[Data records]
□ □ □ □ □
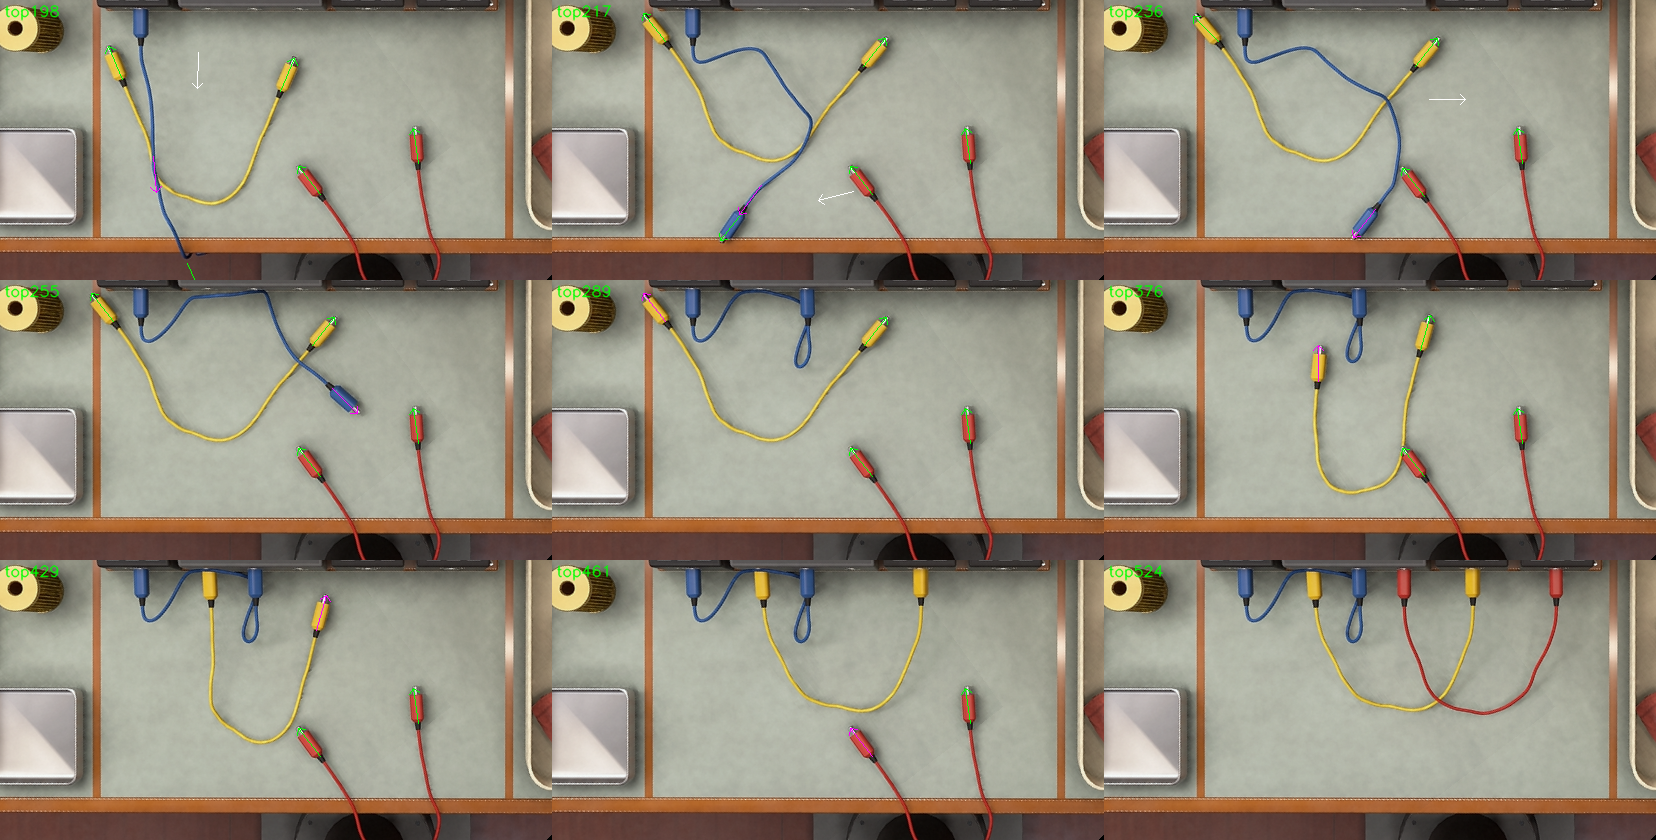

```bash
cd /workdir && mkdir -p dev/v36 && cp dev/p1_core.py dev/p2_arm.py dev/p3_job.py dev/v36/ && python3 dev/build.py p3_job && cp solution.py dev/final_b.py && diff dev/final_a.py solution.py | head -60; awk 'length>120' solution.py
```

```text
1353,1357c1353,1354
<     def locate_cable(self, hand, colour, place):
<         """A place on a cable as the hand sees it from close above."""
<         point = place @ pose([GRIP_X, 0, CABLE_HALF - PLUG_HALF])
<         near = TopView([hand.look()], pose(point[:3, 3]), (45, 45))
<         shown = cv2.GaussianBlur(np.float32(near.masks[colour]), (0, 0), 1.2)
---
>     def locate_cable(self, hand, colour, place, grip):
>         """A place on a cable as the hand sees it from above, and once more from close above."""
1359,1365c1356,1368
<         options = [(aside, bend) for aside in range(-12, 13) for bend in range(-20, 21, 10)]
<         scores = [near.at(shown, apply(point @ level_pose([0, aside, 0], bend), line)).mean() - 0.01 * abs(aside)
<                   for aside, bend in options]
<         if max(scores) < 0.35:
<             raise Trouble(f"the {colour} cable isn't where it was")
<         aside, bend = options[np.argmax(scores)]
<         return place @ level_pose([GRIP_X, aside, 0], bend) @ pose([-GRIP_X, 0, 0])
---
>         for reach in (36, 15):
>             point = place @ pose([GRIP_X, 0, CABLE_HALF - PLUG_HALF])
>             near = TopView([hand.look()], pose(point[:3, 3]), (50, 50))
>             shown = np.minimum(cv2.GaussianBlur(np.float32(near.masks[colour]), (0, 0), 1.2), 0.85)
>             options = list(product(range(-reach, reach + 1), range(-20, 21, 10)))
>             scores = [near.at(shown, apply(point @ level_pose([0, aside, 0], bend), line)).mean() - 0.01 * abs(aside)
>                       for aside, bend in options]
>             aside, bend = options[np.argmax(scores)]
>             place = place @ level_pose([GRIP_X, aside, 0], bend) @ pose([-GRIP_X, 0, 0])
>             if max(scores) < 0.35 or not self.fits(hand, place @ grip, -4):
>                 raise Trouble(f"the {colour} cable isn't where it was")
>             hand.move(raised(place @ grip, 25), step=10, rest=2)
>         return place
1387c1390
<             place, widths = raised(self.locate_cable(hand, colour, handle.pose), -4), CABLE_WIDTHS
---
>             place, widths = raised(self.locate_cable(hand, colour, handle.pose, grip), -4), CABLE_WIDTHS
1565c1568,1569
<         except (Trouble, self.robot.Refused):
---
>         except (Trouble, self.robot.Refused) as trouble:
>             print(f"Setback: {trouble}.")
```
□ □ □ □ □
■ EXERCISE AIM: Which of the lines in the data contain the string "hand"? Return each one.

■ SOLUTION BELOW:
<     def locate_cable(self, hand, colour, place):
<         """A place on a cable as the hand sees it from close above."""
<         near = TopView([hand.look()], pose(point[:3, 3]), (45, 45))
>     def locate_cable(self, hand, colour, place, grip):
>         """A place on a cable as the hand sees it from above, and once more from close above."""
>             near = TopView([hand.look()], pose(point[:3, 3]), (50, 50))
>             if max(scores) < 0.35 or not self.fits(hand, place @ grip, -4):
>             hand.move(raised(place @ grip, 25), step=10, rest=2)
<             place, widths = raised(self.locate_cable(hand, colour, handle.pose), -4), CABLE_WIDTHS
>             place, widths = raised(self.locate_cable(hand, colour, handle.pose, grip), -4), CABLE_WIDTHS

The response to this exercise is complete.